Au moins huit membres, anciens ou actuels, du tout-puissant comité permanent du Bureau politique du Parti communiste chinois (PCC), l’organe qui dirige la deuxième économie mondiale, sont concernés.
Les documents panaméens, décortiqués par une centaine de médias, mettent notamment en exergue le rôle de Deng Jiagui, époux de la soeur aînée du chef de l’État Xi Jinping.

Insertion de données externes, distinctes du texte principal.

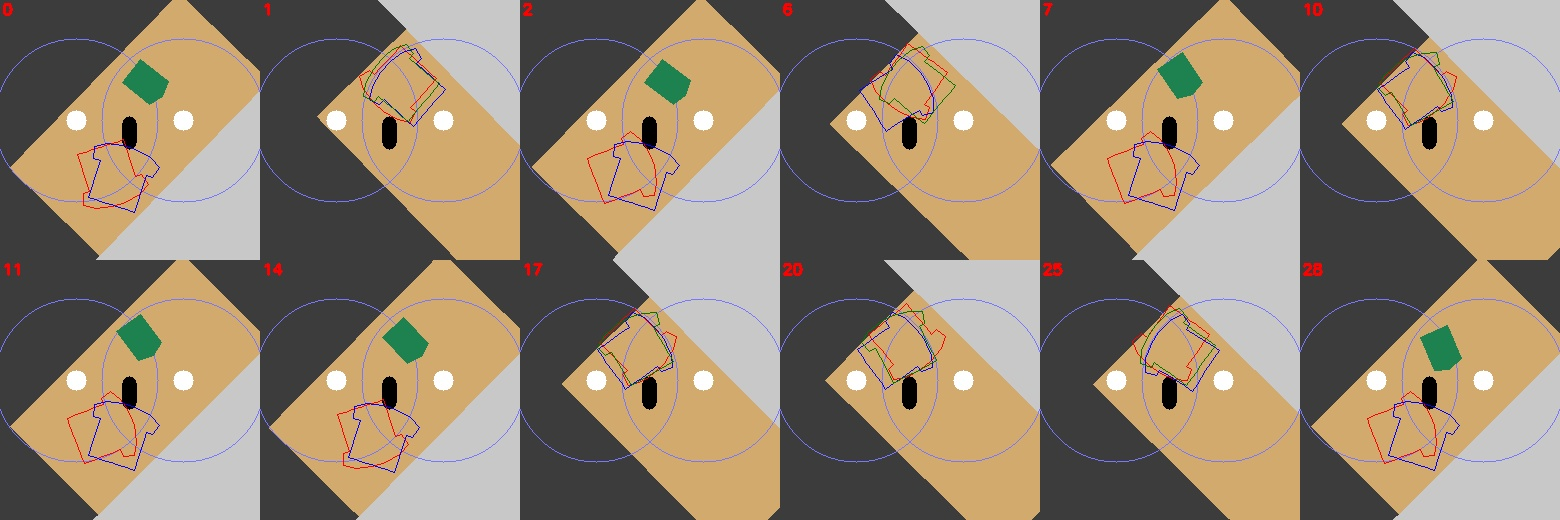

En 2009 –alors que son beau-frère était membre du comité permanent du Bureau politique mais pas encore président–, M. Deng est devenu l’unique actionnaire de deux sociétés dans les Iles Vierges britanniques, paradis fiscal notoire, révèle l’ICIJ.
Embarrassant, alors que, depuis son accession à la tête de l’Etat fin 2012, Xi vante sa détermination à combattre la corruption, via une campagne destinée autant à assainir les rangs du Parti qu’à asseoir son autorité.
En juin 2012, une enquête de l’agence Bloomberg News avait déjà montré que les investissements de la famille étendue de Xi Jinping, encore vice-président, s’élevaient alors à 376 millions de dollars, dont une partie contrôlés par Deng Jiagui.
– Sujet tabou –
La richesse des dirigeants politiques reste un sujet tabou et drastiquement censuré en Chine, où les responsables du régime sont officiellement supposés servir le peuple de façon désintéressée.
Sans surprise, si des médias chinois évoquaient lundi les révélations des « Panama Papers » visant des responsables étrangers, ils gardaient un silence obstiné sur les personnalités chinoises incriminées.
Alors que le site de l’ICIJ reste bloqué en Chine, le sujet était étroitement surveillé sur la plateforme de microblogs Weibo: « Ma confiance dans le socialisme s’est brutalement effondrée », ironisait un internaute, dans un message promptement supprimé.
Parmi les personnalités chinoises mises en cause figure Li Xiaolin, fille de Li Peng, Premier ministre chinois de 1987 à 1998.
Avec son mari, elle contrôlait une fondation au Liechtenstein et une firme enregistrée aux Iles Vierges britanniques, à l’époque où son père était en fonctions.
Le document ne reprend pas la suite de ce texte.